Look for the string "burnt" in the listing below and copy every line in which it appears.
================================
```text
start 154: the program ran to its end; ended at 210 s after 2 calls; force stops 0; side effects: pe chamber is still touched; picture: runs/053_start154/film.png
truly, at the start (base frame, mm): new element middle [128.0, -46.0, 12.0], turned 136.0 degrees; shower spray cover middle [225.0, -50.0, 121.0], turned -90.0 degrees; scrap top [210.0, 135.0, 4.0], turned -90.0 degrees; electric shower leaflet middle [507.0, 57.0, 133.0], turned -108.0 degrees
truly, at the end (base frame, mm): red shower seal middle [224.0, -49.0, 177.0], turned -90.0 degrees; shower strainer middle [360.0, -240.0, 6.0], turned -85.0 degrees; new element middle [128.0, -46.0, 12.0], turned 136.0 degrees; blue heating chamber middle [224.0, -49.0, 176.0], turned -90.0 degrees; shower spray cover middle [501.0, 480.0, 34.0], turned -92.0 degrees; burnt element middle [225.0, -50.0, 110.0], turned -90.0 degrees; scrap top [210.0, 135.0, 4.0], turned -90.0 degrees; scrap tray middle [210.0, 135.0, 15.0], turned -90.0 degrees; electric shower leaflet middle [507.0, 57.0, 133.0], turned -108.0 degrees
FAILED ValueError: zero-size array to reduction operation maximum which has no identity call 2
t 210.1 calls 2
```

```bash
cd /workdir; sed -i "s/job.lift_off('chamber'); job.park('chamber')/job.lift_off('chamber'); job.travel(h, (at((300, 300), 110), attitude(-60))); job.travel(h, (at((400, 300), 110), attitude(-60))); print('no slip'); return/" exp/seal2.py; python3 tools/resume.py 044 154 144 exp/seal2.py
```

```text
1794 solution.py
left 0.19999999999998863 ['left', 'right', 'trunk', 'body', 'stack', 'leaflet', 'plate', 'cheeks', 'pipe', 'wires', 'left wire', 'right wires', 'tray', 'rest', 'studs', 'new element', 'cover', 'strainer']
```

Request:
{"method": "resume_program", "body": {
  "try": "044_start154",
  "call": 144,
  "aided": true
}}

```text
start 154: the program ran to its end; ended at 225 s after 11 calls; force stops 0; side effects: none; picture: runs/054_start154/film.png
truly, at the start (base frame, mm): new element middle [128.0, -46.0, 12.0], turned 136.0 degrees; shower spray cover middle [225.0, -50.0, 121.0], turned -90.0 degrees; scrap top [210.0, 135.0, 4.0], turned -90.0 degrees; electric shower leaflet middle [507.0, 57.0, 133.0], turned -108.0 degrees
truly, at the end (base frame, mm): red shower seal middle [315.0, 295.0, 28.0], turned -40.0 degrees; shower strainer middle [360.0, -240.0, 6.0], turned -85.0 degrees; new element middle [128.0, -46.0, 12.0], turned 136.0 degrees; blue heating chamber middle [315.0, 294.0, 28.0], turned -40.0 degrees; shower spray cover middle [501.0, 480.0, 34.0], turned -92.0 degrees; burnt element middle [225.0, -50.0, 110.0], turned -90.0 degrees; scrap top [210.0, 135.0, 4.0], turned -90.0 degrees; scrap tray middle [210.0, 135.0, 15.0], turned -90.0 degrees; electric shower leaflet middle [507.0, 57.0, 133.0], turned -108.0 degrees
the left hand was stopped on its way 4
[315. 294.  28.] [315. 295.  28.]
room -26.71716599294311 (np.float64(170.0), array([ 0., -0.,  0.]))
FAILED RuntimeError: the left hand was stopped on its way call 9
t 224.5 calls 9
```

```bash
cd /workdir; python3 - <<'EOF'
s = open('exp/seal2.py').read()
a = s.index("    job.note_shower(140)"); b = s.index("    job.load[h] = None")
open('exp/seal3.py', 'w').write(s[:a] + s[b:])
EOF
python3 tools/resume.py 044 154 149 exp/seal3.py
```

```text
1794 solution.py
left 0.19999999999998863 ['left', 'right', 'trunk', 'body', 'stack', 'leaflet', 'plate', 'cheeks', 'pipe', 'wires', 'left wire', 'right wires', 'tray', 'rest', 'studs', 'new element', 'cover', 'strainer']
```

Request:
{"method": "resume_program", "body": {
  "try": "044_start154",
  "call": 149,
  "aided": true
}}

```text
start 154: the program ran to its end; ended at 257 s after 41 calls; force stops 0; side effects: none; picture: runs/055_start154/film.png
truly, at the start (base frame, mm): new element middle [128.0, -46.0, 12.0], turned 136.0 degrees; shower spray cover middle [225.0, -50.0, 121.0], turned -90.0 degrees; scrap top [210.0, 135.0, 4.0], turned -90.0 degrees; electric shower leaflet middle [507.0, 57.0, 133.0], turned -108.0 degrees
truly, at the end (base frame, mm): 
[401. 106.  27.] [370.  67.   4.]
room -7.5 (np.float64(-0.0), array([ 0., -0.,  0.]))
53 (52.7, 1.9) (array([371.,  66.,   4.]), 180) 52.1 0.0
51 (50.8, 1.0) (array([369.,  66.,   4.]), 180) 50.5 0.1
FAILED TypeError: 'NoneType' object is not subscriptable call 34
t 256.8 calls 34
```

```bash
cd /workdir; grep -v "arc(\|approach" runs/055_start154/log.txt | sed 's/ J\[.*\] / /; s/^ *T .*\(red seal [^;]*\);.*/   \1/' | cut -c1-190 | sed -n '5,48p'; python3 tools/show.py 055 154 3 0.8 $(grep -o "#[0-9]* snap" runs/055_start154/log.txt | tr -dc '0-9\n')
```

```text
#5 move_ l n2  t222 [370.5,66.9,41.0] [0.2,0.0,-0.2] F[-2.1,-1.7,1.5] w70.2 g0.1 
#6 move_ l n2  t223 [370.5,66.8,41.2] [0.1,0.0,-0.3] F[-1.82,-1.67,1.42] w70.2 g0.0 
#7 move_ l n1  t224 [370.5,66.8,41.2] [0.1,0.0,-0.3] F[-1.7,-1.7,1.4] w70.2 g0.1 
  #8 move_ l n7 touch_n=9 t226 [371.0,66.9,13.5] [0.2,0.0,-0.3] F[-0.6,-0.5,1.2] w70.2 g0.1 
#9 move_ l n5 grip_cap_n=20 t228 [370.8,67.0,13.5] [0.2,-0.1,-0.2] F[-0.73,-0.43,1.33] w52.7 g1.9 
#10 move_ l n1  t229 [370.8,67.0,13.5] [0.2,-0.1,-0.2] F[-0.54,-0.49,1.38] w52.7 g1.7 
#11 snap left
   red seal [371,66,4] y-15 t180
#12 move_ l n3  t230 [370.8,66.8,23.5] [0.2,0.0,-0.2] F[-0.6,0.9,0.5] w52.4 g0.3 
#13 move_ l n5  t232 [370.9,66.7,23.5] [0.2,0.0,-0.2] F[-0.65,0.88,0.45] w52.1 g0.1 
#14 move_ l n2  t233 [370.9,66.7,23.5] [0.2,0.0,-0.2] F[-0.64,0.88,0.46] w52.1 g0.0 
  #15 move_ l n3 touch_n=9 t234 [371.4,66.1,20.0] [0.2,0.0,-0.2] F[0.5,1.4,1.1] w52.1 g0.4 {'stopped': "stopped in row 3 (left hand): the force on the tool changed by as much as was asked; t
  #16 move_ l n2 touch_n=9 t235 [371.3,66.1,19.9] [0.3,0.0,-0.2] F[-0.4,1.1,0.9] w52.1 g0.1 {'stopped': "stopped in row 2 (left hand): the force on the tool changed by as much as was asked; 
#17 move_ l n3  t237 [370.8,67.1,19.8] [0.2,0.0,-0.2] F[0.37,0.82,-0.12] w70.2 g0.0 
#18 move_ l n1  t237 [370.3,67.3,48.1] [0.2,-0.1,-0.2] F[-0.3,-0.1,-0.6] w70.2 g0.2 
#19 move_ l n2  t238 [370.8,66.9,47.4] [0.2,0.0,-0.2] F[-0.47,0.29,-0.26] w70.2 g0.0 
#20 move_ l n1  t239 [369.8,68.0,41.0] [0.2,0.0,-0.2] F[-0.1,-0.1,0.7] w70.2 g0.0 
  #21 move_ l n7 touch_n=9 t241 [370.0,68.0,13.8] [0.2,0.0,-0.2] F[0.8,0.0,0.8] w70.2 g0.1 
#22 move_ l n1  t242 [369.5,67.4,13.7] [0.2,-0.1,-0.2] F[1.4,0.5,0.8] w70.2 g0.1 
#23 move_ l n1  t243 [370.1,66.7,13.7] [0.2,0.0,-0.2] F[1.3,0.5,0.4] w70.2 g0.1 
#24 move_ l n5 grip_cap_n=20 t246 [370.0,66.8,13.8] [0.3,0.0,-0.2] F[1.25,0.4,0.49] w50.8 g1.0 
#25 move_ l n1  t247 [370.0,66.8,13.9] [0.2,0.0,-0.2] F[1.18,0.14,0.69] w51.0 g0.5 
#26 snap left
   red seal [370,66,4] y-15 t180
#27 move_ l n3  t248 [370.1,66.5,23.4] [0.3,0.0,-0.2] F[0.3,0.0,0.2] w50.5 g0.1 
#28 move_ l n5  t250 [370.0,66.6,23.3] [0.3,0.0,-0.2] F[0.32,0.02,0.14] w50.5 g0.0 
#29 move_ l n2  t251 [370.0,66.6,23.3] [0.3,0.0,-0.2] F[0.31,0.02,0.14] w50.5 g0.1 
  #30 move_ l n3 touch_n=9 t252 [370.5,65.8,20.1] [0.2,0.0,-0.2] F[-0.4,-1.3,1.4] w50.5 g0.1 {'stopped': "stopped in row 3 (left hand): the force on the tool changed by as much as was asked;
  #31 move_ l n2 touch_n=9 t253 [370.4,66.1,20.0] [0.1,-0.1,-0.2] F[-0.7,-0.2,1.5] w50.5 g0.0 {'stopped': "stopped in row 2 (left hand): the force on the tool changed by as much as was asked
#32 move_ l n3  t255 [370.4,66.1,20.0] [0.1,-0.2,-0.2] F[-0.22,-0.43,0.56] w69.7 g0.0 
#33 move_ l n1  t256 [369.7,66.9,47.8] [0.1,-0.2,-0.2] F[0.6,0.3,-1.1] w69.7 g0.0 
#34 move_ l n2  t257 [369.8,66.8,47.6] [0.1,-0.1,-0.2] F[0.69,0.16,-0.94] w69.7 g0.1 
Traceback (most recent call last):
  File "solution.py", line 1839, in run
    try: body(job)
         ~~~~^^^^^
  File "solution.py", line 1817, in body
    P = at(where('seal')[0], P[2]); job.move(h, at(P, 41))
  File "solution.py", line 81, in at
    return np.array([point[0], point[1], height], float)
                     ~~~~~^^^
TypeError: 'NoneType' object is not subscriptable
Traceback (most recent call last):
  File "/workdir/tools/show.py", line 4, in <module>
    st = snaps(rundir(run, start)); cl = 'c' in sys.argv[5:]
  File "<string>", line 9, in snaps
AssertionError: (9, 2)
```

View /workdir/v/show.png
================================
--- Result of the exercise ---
truly, at the end (base frame, mm): red shower seal middle [224.0, -49.0, 177.0], turned -90.0 degrees; shower strainer middle [360.0, -240.0, 6.0], turned -85.0 degrees; new element middle [128.0, -46.0, 12.0], turned 136.0 degrees; blue heating chamber middle [224.0, -49.0, 176.0], turned -90.0 degrees; shower spray cover middle [501.0, 480.0, 34.0], turned -92.0 degrees; burnt element middle [225.0, -50.0, 110.0], turned -90.0 degrees; scrap top [210.0, 135.0, 4.0], turned -90.0 degrees; scrap tray middle [210.0, 135.0, 15.0], turned -90.0 degrees; electric shower leaflet middle [507.0, 57.0, 133.0], turned -108.0 degrees
truly, at the end (base frame, mm): red shower seal middle [315.0, 295.0, 28.0], turned -40.0 degrees; shower strainer middle [360.0, -240.0, 6.0], turned -85.0 degrees; new element middle [128.0, -46.0, 12.0], turned 136.0 degrees; blue heating chamber middle [315.0, 294.0, 28.0], turned -40.0 degrees; shower spray cover middle [501.0, 480.0, 34.0], turned -92.0 degrees; burnt element middle [225.0, -50.0, 110.0], turned -90.0 degrees; scrap top [210.0, 135.0, 4.0], turned -90.0 degrees; scrap tray middle [210.0, 135.0, 15.0], turned -90.0 degrees; electric shower leaflet middle [507.0, 57.0, 133.0], turned -108.0 degrees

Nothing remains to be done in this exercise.